After this, the author starts giving information about the evolution of slaughter houses, the working conditions there etc. According to the book and the author's arguments, there are a very few fast food restaurants which give value to their manpower and pay them good wages. Two good examples of such fair fast food restaurants are Conway's Red Top and In-N-Out. Both these restaurants have their own style of becoming known in the fast food industry. Though these two restaurants are not as popular as McDonalds and Burger King, they serve high quality food and deliver better value and customer service.

Today, the meat production in the United States of America has become very centralized due to the decrease in the small farmers which in turn has reduced the number of producers of meat. The toxins in the meat production plant are the root cause for the widespread of diseases. "A nationwide study published by the USDA in 1996 found that 7.5 percent of the ground beef samples taken at processing plants were contaminated with Salmonella, 11.7 percent with Listeria monocytogenes, 30 percent with Staphylococcus aureus, and 53.3 percent with Clostridium perfringens. All of these pathogens can make people sick (Teh World Traveller) (Michael Shugrue) (Sinclair)."

The book takes the readers' through a journey which explains about today's shocking and extremely corrupt fast food industry. The various truths and happenings in the industry which were gathered through personal interviews, investigations etc were presented in order to reveal what exactly happens behind the scenes of the fast food chains. One example is the reality of brutal treatment of workers and abuse of the same workers at the meat packing plants. Many female workers in the meat making plants are sexually harassed not only by co-workers but also by superiors. This clearly states how dangerous the industry for female employment is.

A well-known fact is that the target audiences of the fast food industry are none other than children. The kids are easily influenced by the eye-catching, heavy and attractive advertisements along with the interesting promotional techniques which the fast food chains use. Market statistics reveal that children are more inclined towards a brand name or logo than on their own name.

As already stated, many people today have become more inclined towards fast food not only because of the ease and convenience but also because of the taste of the food. Now the question that arises here is, the reasons for fast foods being so tasty.
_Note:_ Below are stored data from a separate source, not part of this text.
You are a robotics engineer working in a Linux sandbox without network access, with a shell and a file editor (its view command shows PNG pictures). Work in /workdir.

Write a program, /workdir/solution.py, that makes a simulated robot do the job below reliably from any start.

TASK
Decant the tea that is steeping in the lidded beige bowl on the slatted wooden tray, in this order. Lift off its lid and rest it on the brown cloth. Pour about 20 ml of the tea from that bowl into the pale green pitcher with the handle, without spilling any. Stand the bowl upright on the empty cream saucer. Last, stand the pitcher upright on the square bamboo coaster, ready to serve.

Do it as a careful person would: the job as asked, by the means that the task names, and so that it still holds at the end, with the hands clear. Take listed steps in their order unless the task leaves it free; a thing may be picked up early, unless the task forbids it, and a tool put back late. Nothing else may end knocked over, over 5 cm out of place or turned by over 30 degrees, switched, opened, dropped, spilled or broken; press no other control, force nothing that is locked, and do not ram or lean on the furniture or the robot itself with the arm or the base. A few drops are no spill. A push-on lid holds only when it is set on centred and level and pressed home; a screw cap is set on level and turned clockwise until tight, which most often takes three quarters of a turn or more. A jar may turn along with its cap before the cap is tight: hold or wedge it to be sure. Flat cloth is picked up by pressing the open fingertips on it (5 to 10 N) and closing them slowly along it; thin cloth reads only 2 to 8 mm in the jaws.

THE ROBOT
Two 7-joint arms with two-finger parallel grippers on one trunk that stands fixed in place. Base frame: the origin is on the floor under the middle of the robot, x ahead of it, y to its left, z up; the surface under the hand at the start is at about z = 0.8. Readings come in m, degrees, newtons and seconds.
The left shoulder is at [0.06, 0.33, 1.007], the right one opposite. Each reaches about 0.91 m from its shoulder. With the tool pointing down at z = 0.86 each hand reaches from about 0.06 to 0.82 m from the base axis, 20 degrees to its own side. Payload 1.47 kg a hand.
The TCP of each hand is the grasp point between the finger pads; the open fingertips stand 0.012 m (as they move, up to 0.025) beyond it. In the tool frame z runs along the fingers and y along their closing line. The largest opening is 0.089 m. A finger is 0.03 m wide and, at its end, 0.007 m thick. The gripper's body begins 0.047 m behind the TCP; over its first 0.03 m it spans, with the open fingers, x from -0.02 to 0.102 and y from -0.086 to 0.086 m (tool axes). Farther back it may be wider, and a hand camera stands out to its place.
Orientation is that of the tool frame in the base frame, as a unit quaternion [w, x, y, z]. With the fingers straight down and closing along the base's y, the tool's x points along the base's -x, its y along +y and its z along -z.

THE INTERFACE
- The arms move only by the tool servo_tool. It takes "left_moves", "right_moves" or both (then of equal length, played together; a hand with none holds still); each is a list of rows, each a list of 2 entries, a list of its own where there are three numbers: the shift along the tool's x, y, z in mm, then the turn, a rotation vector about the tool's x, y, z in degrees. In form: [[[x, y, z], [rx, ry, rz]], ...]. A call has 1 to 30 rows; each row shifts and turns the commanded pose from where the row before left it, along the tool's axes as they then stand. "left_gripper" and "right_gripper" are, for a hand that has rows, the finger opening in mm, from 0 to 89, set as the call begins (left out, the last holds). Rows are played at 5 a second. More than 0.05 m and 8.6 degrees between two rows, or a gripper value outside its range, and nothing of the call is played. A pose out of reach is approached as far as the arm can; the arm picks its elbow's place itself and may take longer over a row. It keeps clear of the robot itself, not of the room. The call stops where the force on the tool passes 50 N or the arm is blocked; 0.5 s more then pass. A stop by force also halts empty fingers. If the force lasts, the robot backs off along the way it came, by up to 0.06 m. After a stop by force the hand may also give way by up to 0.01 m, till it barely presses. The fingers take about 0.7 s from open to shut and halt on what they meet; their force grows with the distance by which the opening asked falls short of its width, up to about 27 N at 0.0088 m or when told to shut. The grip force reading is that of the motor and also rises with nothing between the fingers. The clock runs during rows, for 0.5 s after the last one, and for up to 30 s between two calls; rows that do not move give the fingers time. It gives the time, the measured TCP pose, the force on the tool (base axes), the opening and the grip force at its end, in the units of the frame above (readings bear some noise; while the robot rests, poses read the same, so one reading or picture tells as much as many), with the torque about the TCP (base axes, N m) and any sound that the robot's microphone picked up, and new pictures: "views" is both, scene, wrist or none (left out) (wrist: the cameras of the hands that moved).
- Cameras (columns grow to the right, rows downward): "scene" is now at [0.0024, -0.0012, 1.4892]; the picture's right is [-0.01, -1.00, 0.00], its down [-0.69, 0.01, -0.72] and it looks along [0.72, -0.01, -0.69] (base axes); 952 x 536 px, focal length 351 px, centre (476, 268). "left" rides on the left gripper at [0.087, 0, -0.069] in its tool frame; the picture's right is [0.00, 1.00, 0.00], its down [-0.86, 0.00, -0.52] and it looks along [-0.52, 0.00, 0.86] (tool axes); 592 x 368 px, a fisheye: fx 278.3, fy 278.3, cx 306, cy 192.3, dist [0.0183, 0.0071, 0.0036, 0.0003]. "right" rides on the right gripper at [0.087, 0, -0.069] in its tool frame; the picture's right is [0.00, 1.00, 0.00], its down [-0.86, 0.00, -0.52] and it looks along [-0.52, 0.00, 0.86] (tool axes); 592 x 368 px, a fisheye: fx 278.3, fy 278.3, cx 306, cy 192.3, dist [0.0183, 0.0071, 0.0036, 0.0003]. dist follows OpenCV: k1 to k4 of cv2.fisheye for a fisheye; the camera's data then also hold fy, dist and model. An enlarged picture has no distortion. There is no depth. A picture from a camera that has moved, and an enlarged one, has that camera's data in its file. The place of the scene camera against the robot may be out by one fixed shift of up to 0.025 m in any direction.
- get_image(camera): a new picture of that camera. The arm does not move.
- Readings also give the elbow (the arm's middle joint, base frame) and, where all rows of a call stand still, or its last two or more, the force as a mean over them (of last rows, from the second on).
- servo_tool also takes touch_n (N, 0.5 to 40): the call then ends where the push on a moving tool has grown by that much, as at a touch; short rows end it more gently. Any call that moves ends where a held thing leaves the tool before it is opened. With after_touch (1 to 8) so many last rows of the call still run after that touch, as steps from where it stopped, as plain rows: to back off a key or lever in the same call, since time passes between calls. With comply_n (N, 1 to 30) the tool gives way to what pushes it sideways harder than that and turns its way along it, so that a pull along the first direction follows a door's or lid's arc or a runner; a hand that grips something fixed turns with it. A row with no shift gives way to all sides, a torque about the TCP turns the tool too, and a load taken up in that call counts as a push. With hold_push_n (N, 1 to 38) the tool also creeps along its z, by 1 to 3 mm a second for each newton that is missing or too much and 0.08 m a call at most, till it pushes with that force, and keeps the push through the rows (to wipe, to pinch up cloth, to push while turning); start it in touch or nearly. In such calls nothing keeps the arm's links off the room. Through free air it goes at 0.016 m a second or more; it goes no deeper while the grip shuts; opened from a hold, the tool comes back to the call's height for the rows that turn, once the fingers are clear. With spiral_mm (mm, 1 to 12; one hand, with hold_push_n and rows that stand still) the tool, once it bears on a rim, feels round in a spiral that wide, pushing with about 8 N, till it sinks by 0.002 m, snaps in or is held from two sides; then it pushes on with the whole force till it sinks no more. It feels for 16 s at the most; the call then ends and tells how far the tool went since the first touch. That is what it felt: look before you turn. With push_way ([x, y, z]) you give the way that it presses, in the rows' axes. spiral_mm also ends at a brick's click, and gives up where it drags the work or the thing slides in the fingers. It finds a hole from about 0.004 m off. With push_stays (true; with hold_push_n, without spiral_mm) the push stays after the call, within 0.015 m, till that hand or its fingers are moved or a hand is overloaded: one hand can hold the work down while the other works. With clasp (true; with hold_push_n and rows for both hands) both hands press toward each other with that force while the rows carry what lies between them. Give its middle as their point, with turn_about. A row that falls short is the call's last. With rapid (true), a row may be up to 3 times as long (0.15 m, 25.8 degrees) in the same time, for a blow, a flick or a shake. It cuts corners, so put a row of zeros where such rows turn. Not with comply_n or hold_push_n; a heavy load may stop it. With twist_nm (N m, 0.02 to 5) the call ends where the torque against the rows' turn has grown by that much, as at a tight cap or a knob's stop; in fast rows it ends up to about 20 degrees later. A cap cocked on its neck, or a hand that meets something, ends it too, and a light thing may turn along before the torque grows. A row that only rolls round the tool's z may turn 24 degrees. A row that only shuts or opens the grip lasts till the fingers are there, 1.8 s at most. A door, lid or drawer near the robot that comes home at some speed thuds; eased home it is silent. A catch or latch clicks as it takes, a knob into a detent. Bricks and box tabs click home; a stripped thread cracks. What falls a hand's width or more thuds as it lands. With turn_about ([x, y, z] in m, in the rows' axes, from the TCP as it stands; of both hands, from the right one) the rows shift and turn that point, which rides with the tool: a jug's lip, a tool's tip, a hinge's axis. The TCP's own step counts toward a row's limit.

The author of the book has also explored this angle and has presented the tricks and techniques used by the fast food industry players to make the food extremely tasty.

Basically, the aroma of the food is solely responsible for the flavor of the food. In order for the foods to be aromatic, it is not necessary that they need to be truly naturally. Today's scientific advancements have led to the creation of various chemicals which help to secure the aroma of foods artificially too. This can be understood from the following facts which the author has quoted in the book - "Adding methyl-2-peridylketone makes something taste like popcorn. Adding ethyl-3-hydroxybutanoate makes it taste like marshmallow. The possibilities are now almost limitless."